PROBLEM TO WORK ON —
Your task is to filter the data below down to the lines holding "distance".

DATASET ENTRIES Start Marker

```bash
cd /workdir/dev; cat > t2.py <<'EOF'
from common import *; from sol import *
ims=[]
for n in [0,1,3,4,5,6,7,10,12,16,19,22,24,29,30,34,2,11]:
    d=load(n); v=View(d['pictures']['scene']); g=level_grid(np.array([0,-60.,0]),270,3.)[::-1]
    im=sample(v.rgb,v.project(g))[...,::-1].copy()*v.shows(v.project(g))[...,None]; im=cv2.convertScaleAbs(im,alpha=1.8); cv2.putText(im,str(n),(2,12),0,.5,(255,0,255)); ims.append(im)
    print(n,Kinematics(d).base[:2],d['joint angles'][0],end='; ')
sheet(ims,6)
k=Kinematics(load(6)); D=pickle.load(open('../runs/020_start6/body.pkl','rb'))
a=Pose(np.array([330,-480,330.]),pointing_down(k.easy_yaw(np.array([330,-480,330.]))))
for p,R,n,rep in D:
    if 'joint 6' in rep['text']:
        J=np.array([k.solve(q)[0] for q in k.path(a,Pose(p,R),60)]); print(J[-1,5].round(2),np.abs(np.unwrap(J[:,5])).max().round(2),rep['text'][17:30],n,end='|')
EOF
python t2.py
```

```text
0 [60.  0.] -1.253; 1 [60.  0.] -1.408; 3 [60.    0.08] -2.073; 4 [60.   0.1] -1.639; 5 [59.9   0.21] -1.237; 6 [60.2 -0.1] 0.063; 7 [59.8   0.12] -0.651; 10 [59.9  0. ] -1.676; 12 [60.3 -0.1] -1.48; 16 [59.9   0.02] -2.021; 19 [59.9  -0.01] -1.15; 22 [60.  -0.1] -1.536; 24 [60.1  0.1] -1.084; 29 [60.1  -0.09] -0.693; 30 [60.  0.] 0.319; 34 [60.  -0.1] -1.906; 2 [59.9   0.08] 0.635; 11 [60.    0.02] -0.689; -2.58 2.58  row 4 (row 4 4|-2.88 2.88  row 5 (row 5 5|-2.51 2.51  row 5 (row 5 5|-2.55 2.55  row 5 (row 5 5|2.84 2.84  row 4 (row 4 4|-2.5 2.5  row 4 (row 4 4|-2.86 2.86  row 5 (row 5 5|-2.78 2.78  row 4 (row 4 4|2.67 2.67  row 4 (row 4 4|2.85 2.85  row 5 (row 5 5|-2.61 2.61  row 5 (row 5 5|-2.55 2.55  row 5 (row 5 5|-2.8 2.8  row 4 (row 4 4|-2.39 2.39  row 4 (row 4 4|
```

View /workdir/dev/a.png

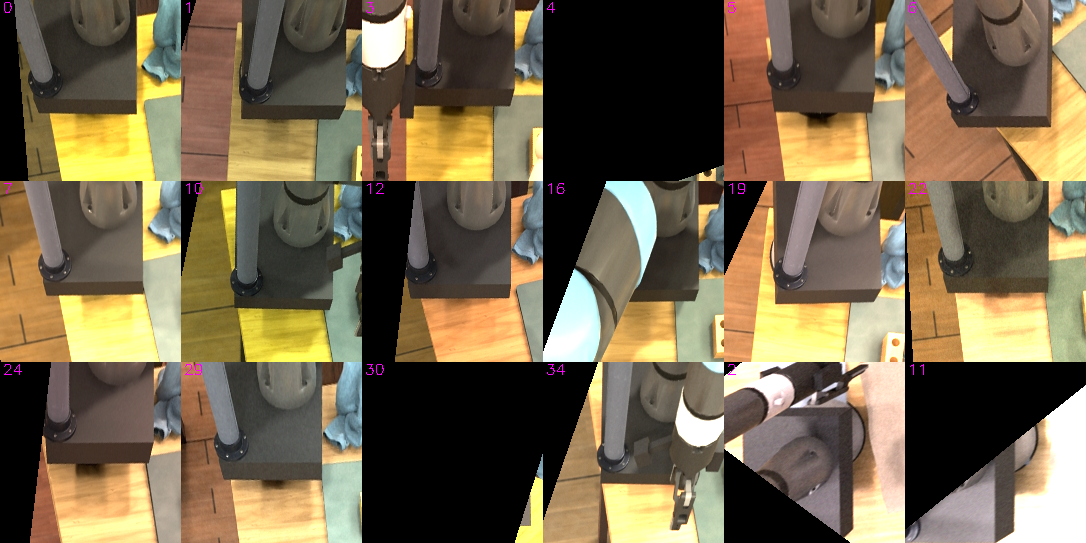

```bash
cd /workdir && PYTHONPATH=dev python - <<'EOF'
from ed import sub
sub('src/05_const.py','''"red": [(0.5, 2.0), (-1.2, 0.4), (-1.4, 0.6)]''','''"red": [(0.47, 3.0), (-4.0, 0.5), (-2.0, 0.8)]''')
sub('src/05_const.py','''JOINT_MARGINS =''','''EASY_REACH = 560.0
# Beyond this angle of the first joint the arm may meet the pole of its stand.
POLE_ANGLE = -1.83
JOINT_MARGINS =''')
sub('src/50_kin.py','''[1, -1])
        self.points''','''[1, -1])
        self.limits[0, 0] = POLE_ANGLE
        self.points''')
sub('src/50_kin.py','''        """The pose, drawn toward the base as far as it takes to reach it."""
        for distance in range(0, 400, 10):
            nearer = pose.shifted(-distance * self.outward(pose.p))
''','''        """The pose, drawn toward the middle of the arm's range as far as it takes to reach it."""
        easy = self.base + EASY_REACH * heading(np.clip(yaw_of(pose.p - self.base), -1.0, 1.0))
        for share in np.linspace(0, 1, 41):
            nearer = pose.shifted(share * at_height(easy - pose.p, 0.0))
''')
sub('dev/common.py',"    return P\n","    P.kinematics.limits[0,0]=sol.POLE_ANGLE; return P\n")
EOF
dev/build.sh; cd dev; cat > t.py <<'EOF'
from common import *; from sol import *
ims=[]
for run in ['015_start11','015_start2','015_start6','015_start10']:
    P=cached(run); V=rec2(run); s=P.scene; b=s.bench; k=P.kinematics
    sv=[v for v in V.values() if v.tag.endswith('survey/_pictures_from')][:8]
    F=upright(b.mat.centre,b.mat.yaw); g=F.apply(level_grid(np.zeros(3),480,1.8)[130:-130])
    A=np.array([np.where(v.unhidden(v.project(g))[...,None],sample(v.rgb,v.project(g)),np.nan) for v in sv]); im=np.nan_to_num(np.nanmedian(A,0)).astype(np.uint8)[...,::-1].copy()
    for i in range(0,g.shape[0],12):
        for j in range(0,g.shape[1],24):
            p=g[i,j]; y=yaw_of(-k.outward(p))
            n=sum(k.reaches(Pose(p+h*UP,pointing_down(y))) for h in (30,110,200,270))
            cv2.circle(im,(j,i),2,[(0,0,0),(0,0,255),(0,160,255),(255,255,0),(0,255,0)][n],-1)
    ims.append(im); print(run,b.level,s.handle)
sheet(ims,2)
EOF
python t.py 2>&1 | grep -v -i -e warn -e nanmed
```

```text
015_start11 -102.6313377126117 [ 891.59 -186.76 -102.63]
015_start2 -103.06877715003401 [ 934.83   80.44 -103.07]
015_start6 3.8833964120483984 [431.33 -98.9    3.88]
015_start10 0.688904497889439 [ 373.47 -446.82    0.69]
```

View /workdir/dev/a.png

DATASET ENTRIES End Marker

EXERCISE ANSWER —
        for distance in range(0, 400, 10):
            nearer = pose.shifted(-distance * self.outward(pose.p))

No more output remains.